Когда-то читанное-перечитанное теперь пристрастился «переслушивать».
Нравится мне это делать, тупо слоняясь по всячески пересеченной лесистой местности.
Сегодня в наушниках целый день была книга Ирины Одоевцевой «На берегах Сены».
Помню Одоевцеву грузной, очень пожилой, в переделкинском Доме творчества писателей году, кажется, в 1988.
Годом ранее «маленькая поэтесса с огромным бантом» вернулась в СССР, прожив практически всю жизнь в эмиграции.
Одоевцеву поселили в так называемом «новом корпусе» Дома творчества, а я нарушал правила социалистического общежития по соседству, в коттедже, ранее принадлежавшем то ли Ардаматскому, то ли Кожевникову – не помню, да и не велика разница.
Первый раз мы встретились на асфальтированной дорожке, ведущей от «нового» к «старому» корпусу – я возвращался с завтрака, а Одоевцеву на диковинном в те годы навороченном инвалидном кресле вывезла на прогулку специально обученная женщина.

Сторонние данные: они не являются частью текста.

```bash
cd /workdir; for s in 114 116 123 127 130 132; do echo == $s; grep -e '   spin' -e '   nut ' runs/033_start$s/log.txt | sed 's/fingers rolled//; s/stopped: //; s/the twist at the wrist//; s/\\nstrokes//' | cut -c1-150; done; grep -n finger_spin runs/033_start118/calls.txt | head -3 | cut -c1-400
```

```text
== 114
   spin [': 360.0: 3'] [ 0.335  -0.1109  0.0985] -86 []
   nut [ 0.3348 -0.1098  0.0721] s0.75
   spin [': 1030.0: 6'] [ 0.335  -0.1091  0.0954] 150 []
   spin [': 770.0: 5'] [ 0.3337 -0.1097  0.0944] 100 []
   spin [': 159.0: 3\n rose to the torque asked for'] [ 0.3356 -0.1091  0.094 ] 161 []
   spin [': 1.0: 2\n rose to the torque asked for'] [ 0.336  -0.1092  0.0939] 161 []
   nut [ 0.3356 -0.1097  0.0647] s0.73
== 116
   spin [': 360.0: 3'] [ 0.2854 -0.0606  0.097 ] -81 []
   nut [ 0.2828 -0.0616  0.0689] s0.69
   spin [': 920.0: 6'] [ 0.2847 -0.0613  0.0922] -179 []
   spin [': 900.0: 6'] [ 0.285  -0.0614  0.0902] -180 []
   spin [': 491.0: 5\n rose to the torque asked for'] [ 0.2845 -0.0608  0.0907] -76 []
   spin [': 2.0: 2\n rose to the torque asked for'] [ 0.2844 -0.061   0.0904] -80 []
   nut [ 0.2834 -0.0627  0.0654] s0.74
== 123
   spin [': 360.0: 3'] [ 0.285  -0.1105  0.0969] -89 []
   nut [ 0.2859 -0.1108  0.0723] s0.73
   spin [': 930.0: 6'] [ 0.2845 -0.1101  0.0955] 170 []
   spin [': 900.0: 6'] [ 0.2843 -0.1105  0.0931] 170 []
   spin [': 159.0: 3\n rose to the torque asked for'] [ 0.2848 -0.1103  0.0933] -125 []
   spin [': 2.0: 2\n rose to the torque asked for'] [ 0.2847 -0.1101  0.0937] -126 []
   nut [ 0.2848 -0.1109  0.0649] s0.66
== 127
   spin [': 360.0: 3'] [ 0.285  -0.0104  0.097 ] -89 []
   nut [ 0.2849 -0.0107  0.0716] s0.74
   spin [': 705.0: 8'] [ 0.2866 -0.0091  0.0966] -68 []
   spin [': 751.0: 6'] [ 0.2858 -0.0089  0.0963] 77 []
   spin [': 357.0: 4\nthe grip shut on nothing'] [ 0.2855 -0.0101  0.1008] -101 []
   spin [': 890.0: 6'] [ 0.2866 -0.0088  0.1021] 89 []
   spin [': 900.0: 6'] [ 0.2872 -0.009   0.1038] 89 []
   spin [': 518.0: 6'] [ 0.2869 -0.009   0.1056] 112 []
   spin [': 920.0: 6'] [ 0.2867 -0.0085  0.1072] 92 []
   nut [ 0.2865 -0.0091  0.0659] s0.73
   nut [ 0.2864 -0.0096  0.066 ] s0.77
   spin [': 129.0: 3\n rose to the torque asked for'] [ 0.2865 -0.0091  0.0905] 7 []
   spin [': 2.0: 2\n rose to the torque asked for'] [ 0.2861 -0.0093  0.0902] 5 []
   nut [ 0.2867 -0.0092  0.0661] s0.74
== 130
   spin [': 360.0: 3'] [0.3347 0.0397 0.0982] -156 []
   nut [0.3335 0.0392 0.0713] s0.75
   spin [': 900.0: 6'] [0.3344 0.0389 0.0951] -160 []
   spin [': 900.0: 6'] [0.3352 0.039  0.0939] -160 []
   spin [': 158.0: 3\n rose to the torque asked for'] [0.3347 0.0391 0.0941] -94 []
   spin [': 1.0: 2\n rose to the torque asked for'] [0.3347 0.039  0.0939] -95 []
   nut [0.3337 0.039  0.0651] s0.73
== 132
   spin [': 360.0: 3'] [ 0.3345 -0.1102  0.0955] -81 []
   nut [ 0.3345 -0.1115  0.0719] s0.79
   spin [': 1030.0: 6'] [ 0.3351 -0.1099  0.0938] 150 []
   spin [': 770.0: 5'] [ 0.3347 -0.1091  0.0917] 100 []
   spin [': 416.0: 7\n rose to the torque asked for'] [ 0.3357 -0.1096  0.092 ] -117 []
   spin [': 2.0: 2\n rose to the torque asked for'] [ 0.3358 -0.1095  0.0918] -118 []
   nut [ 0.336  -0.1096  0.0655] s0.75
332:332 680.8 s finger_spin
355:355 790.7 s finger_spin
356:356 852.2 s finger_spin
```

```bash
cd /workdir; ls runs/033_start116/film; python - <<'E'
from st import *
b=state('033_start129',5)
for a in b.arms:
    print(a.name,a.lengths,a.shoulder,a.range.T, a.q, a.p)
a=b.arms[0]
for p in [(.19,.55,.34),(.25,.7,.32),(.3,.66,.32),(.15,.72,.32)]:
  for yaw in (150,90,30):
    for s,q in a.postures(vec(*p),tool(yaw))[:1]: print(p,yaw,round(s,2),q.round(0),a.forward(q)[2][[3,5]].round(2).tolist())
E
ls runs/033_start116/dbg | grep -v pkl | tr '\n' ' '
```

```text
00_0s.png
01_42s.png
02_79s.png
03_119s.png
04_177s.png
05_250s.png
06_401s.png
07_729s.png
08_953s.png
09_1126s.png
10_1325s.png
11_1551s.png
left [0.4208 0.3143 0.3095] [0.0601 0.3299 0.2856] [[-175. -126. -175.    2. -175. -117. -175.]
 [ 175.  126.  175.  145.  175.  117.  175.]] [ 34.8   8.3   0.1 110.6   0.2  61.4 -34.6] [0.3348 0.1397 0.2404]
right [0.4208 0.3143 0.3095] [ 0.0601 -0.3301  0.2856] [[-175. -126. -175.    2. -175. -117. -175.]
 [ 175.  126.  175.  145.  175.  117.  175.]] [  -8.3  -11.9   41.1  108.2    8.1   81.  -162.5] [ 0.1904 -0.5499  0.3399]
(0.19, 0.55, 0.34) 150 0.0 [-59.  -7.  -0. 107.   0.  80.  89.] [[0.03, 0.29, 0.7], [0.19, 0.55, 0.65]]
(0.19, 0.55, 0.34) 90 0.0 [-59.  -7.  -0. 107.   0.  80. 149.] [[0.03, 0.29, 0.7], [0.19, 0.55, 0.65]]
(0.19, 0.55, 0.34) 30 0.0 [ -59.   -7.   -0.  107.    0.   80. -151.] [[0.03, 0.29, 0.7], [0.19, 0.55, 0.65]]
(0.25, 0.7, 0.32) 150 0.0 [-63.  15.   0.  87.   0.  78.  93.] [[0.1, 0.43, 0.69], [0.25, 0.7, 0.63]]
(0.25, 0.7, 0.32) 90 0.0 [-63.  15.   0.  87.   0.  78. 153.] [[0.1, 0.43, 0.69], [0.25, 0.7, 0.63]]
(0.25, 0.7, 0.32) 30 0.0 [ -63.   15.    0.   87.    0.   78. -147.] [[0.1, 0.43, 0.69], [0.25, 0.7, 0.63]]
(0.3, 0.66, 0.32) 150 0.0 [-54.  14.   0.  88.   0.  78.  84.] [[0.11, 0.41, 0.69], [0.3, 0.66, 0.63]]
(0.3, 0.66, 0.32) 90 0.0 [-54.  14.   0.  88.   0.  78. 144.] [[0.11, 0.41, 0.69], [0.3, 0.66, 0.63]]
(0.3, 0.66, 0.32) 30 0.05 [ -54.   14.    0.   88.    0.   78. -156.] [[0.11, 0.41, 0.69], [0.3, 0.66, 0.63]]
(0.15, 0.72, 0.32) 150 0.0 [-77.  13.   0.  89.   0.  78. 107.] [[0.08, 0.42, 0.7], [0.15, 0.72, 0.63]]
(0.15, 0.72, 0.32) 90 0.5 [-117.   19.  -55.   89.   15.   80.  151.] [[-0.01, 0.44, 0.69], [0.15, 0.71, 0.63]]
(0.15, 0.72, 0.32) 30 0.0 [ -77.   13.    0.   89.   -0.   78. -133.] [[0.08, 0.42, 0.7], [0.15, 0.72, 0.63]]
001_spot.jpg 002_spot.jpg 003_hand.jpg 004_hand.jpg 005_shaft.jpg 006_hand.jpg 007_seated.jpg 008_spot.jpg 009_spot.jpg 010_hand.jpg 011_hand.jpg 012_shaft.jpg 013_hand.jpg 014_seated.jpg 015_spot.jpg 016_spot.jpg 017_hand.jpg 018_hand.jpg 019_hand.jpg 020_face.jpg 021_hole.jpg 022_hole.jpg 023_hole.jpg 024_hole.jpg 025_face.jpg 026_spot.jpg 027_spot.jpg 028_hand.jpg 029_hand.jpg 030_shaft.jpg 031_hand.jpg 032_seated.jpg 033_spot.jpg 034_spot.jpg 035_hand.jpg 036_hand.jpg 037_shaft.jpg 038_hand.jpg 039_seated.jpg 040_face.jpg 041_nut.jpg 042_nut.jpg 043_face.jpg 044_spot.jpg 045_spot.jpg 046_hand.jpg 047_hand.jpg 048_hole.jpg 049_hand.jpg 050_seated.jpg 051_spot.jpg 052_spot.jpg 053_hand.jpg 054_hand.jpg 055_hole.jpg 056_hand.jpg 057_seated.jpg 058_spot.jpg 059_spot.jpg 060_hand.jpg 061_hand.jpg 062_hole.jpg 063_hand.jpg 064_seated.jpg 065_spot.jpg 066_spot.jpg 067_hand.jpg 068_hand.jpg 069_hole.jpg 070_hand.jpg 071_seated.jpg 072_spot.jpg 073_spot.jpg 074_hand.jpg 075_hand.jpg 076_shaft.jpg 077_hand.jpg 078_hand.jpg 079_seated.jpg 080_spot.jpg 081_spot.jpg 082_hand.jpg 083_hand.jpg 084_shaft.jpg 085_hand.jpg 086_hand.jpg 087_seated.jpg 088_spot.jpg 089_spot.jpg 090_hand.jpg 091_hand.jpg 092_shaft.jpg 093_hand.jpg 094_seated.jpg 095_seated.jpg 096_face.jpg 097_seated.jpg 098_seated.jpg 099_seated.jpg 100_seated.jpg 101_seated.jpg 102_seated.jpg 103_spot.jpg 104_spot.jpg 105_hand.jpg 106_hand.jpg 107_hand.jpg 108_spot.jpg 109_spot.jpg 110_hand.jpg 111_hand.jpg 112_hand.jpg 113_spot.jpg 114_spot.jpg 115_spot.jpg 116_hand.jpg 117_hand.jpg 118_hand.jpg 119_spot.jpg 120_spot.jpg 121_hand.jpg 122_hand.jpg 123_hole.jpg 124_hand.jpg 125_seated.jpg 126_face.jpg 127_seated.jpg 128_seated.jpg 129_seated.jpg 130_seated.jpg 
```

Бездарно проблеял что-то насчет того, что счастлив видеть, что она прекрасно выглядит и еще какую-то хрень про чудесную погоду.
Ирина Владимировна спросила мое имя, повторила его вслух со своей знаменитой картавинкой, и протянула руку, которую мне хватило сообразительности не пожать двумя руками, а поцеловать, склонившись к ней с элегантностью гопника.
Мысль о том, что я допущен к руке, которую целовали Гумилёв, Мережковский, Бунин, Георгий Иванов, Мандельштам, Андрей Белый, Северянин в голову не пришла.
Мысли ко мне вообще приходят не часто.
Имя мое Одоевцева, безусловно, тут же забыла, потому что в дальнейшем всякий раз при случайной встрече, коих и было-то числом не более четырех, называла меня «mon mousquetaire» – об те поры я еще брил физиономию и носил длинные волосы, водившиеся на моей пустой башке в количестве изрядном весьма.
Иногда Ирина Владимировна устраивала в холле первого этажа нечто наподобие литературных вечеров, где рассказывала членам Союза писателей СССР о своей жизни.
Члены Союза писателей СССР ради этого даже оставляли ненадолго свои пишущие машинки с творимой нетленкой.
…Через год в Переделкине я жил в том самом номере, где ранее проживала Одоевцева.
Лежа в ванне, пытался проникнуться трепетным сознанием, что в этой ванне совершала омовения та, в которую были влюблены крупнейшие поэты «Серебряного века».
Сознание трепетало, но как-то лениво.
Однажды поздно вечером ко мне неожиданно заявилась Таня – миловидная молодая официантка из столовой Дома творчества.
Таня была в хлам.
- Я побуду у тебя!..
Плюхнувшись на диван, Таня попыталась закурить, но так , сидя, и уснула, что-то бормоча себе под нос и взбрыкивая ногами.
Минут через двадцать она посмотрела на меня взглядом в стадии зачаточного прояснения:
- Поставь!..
- Что?..
- Поставь, я сказала!..
Я решил, что она решила отправиться домой и, взяв ее подмышки, поставил на ноги.
- Поставь мне пистон, гад!..
И Таня рухнула на пол, свалив на себя высокий торшер под желтым абажуром.
Выражение «поставить пистон» я услышал тогда впервые в жизни.
А дух изысканной и утонченной Ирины Владимировны Одоевцевой в ту же секунду навсегда в ужасе покинул восьмой номер в новом корпусе переделкинского Дома творчества Союза писателей СССР.